Department of Internal Medicine/Endocrinology and Metabolism, University of Iowa Hospitals and Clinics and Iowa City VAMC, Iowa City, Iowa, United States of America.
PLoS One. 2012;7(6):e39430. doi: 10.1371/journal.pone.0039430. Epub 2012 Jun 22.

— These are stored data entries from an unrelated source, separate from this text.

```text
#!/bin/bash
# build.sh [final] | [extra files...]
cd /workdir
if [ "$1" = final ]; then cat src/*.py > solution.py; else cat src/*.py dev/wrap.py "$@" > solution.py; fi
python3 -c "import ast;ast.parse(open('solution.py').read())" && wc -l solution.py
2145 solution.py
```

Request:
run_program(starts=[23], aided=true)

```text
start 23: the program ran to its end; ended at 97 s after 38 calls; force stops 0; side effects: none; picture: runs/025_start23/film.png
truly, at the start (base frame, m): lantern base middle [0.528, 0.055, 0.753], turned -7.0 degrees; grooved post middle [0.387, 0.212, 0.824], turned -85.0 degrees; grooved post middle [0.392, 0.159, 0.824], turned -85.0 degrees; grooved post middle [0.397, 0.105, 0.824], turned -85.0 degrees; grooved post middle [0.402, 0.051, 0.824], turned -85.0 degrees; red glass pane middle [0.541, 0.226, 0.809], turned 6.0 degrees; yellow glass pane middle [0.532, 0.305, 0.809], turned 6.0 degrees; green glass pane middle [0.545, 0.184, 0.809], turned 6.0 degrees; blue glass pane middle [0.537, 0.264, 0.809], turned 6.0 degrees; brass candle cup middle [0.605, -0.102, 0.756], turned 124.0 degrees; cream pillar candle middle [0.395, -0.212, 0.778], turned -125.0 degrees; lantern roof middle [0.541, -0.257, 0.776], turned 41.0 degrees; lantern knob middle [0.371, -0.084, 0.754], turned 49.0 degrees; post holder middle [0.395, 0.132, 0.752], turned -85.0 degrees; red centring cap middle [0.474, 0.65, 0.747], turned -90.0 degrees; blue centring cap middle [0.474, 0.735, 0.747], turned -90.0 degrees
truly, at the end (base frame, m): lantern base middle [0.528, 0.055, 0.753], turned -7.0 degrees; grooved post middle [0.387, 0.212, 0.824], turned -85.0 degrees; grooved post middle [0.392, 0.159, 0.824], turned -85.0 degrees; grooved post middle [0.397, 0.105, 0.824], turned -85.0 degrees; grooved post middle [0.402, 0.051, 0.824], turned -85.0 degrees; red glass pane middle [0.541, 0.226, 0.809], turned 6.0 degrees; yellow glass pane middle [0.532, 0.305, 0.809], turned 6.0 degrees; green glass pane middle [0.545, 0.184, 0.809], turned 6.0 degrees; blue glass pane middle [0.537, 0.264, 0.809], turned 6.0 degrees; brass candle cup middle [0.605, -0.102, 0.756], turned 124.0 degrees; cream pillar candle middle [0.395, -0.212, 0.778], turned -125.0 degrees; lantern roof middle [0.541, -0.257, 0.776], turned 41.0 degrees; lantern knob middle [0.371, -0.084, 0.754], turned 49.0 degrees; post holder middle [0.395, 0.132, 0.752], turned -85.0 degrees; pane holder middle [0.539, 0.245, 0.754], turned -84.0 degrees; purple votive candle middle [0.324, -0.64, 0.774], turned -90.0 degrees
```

It has been suggested that cells that are independent of insulin for glucose uptake, when exposed to high glucose or other nutrient concentrations, manifest enhanced mitochondrial substrate oxidation with consequent enhanced potential and generation of reactive oxygen species (ROS); a paradigm that could predispose to vascular complications of diabetes. Here we exposed bovine aortic endothelial (BAE) cells and human platelets to variable glucose and fatty acid concentrations. We then examined oxygen consumption and acidification rates using recently available technology in the form of an extracellular oxygen and proton flux analyzer. Acute or overnight exposure of confluent BAE cells to glucose concentrations from 5.5 to 25 mM did not enhance or change the rate of oxygen consumption (OCR) under basal conditions, during ATP synthesis, or under uncoupled conditions. Glucose also did not alter OCR in sub-confluent cells, in cells exposed to low serum, or in cells treated with added pyruvate. Likewise, overnight exposure to fatty acids of varying saturation had no such effects. Overnight exposure of BAE cells to low glucose concentration decreased maximal uncoupled respiration, but not basal or ATP related oxygen consumption. Labeled glucose oxidation to CO(2) increased, but only marginally after high glucose exposure while oleate oxidation to CO(2) decreased. Overnight exposure to linolenic acid, but not oleic or linoleic acid increased extracellular acidification consistent with enhanced glycolytic metabolism. We were unable to detect an increase in production of reactive oxygen species (ROS) from BAE cells exposed to high medium glucose. Like BAE cells, exposure of human platelets to glucose did not increase oxygen consumption. As opposed to BAE cells, platelet mitochondria demonstrate less respiratory reserve capacity (beyond that needed for basal metabolism). Our data do not support the concept that exposure to high glucose or fatty acids accelerates mitochondrial oxidative metabolism in endothelial cells or platelets.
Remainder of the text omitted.